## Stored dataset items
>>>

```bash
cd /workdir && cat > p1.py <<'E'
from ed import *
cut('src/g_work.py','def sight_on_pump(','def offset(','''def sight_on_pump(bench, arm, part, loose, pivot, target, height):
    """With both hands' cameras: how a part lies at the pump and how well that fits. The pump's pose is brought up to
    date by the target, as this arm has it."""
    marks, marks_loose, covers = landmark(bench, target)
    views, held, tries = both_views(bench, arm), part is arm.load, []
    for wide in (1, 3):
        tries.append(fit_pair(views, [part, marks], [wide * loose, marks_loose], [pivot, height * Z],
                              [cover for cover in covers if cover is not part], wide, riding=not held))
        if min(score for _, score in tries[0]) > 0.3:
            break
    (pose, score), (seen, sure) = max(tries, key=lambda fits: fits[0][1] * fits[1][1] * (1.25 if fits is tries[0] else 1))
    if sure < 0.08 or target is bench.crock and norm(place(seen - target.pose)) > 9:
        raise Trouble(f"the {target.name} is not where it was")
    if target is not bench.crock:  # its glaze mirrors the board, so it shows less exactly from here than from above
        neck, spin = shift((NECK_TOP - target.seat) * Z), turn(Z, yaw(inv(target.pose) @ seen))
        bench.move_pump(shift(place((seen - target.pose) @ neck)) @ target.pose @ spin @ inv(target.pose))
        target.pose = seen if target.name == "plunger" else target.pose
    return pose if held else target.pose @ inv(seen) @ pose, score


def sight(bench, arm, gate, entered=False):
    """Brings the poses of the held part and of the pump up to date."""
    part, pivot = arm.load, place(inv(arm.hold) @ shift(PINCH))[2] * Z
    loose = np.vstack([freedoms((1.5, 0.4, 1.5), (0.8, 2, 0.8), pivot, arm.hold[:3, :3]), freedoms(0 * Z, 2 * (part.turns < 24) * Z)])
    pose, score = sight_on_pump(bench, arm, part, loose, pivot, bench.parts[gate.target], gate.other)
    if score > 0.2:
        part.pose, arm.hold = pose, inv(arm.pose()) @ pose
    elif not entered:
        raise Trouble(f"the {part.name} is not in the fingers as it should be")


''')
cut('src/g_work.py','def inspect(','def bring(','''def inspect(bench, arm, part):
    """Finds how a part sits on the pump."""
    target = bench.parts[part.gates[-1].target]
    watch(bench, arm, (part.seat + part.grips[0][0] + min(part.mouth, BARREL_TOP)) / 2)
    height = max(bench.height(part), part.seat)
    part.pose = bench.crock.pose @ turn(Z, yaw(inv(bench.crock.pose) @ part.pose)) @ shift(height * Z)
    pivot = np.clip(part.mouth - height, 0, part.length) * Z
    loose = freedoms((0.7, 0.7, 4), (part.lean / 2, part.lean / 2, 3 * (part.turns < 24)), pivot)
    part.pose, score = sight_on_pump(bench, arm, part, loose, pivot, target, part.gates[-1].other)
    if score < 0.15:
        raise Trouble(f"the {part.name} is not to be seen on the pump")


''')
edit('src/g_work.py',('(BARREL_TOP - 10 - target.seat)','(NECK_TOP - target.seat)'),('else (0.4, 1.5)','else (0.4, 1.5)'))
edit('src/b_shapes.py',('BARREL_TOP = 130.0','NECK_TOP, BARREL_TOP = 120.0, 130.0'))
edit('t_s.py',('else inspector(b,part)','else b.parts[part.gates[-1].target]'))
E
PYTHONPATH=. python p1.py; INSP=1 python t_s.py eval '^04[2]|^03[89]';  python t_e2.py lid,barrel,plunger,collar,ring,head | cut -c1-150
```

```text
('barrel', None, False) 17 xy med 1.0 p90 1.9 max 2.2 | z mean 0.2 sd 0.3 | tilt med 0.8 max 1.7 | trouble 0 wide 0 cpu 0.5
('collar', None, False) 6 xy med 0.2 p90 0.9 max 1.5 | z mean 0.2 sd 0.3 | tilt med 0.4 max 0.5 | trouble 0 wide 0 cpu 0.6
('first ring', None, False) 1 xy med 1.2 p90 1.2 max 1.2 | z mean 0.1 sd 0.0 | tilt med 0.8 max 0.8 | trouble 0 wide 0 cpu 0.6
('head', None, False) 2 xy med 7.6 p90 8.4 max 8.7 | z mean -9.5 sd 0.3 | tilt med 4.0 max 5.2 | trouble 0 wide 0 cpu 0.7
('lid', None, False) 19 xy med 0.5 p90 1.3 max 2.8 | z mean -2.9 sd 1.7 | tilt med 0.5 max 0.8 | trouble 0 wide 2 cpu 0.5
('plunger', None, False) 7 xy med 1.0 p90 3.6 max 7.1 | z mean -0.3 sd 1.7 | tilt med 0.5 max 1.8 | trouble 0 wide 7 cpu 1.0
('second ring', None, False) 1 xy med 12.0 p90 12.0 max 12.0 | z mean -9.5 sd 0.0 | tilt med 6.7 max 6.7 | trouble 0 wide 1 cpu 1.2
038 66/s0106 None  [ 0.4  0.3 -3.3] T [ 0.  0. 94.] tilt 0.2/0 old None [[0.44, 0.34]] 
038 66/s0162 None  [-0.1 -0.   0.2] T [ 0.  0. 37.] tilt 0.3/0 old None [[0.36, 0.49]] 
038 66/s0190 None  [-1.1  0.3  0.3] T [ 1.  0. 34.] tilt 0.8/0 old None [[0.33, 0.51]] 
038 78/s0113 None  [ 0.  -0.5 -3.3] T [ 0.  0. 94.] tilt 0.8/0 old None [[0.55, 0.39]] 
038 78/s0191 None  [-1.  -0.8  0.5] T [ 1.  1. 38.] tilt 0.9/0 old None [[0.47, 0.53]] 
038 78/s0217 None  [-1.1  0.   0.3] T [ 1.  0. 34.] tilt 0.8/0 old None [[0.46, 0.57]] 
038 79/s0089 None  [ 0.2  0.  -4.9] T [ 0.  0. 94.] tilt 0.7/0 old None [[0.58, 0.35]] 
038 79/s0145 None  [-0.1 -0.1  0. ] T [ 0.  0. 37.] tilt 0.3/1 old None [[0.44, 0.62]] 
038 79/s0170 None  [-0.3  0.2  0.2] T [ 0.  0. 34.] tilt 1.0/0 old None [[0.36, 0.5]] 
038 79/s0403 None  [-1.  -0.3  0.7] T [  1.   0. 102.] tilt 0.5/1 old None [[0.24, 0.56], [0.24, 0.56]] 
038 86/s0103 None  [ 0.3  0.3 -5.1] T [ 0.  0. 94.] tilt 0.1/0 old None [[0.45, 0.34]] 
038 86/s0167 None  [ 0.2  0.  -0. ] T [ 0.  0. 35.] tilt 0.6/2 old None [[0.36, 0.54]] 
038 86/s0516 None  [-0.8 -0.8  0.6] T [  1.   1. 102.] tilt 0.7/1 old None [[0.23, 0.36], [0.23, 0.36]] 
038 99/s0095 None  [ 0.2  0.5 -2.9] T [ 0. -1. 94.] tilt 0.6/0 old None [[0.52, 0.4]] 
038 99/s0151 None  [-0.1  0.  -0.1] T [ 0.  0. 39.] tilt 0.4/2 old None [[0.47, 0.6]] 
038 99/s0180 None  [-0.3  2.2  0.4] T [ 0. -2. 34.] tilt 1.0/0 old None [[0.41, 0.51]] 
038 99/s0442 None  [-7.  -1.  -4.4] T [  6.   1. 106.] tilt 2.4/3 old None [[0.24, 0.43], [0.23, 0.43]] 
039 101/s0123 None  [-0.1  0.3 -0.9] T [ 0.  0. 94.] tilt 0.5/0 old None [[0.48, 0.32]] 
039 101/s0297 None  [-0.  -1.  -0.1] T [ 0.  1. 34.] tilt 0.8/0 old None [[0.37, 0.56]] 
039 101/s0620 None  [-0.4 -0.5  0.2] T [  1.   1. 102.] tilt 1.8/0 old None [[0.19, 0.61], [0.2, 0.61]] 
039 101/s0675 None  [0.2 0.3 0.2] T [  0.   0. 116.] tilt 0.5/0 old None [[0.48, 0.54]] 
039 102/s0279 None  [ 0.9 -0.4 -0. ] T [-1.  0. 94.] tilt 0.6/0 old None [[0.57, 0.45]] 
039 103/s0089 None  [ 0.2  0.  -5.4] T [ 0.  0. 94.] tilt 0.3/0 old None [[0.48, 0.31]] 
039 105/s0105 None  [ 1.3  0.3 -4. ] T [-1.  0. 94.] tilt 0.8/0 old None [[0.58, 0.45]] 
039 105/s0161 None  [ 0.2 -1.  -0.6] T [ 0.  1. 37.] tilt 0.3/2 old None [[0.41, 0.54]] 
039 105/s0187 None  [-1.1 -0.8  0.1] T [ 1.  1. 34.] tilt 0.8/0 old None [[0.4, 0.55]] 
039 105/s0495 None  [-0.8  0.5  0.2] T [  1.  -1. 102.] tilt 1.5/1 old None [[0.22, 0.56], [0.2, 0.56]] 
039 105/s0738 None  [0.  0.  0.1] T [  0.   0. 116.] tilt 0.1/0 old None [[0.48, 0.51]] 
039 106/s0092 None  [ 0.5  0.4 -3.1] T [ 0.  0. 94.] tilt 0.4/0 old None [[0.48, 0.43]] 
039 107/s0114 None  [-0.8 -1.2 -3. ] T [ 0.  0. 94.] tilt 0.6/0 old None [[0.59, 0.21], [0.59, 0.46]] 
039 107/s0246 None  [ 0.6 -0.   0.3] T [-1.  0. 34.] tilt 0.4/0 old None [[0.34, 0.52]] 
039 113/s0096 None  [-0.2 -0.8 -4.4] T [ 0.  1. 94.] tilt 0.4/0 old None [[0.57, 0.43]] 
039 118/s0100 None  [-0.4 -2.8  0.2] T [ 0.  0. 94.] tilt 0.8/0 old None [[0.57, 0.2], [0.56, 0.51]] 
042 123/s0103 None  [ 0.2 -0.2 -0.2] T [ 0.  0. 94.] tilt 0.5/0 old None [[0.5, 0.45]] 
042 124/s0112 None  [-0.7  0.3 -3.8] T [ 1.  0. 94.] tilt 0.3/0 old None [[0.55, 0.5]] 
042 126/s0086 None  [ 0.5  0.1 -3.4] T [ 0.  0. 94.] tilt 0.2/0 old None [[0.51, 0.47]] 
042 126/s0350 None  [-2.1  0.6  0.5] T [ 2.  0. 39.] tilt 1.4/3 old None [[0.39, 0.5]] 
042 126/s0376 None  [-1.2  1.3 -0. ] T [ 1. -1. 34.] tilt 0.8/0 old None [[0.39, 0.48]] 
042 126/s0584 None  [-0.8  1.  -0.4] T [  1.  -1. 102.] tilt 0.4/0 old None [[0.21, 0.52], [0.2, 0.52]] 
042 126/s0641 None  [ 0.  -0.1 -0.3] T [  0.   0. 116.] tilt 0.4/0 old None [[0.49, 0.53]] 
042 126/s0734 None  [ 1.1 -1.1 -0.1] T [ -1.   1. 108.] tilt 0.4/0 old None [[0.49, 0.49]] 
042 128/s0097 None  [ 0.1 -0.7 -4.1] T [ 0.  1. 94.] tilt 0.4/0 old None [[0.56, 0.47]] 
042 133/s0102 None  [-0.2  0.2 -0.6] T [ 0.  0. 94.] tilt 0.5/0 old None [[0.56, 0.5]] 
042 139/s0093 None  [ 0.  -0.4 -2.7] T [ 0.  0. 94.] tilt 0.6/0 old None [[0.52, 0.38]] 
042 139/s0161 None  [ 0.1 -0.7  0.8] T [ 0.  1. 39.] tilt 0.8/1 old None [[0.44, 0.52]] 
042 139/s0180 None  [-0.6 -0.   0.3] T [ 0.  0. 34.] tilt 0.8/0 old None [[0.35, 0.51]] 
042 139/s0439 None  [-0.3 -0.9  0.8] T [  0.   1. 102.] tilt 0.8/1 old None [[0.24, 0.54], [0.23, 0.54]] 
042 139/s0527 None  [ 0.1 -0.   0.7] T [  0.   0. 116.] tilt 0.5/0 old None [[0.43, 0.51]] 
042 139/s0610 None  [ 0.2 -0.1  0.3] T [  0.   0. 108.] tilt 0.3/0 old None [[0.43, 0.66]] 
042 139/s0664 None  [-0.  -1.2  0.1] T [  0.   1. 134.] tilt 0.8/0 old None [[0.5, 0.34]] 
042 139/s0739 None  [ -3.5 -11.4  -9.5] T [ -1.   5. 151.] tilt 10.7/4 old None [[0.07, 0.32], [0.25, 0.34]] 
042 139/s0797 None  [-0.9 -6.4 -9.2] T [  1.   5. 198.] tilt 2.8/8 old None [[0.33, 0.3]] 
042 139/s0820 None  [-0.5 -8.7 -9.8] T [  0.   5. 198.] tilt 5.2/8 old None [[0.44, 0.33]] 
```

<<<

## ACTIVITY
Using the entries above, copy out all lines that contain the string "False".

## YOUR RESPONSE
def sight(bench, arm, gate, entered=False):
('barrel', None, False) 17 xy med 1.0 p90 1.9 max 2.2 | z mean 0.2 sd 0.3 | tilt med 0.8 max 1.7 | trouble 0 wide 0 cpu 0.5
('collar', None, False) 6 xy med 0.2 p90 0.9 max 1.5 | z mean 0.2 sd 0.3 | tilt med 0.4 max 0.5 | trouble 0 wide 0 cpu 0.6
('first ring', None, False) 1 xy med 1.2 p90 1.2 max 1.2 | z mean 0.1 sd 0.0 | tilt med 0.8 max 0.8 | trouble 0 wide 0 cpu 0.6
('head', None, False) 2 xy med 7.6 p90 8.4 max 8.7 | z mean -9.5 sd 0.3 | tilt med 4.0 max 5.2 | trouble 0 wide 0 cpu 0.7
('lid', None, False) 19 xy med 0.5 p90 1.3 max 2.8 | z mean -2.9 sd 1.7 | tilt med 0.5 max 0.8 | trouble 0 wide 2 cpu 0.5
('plunger', None, False) 7 xy med 1.0 p90 3.6 max 7.1 | z mean -0.3 sd 1.7 | tilt med 0.5 max 1.8 | trouble 0 wide 7 cpu 1.0
('second ring', None, False) 1 xy med 12.0 p90 12.0 max 12.0 | z mean -9.5 sd 0.0 | tilt med 6.7 max 6.7 | trouble 0 wide 1 cpu 1.2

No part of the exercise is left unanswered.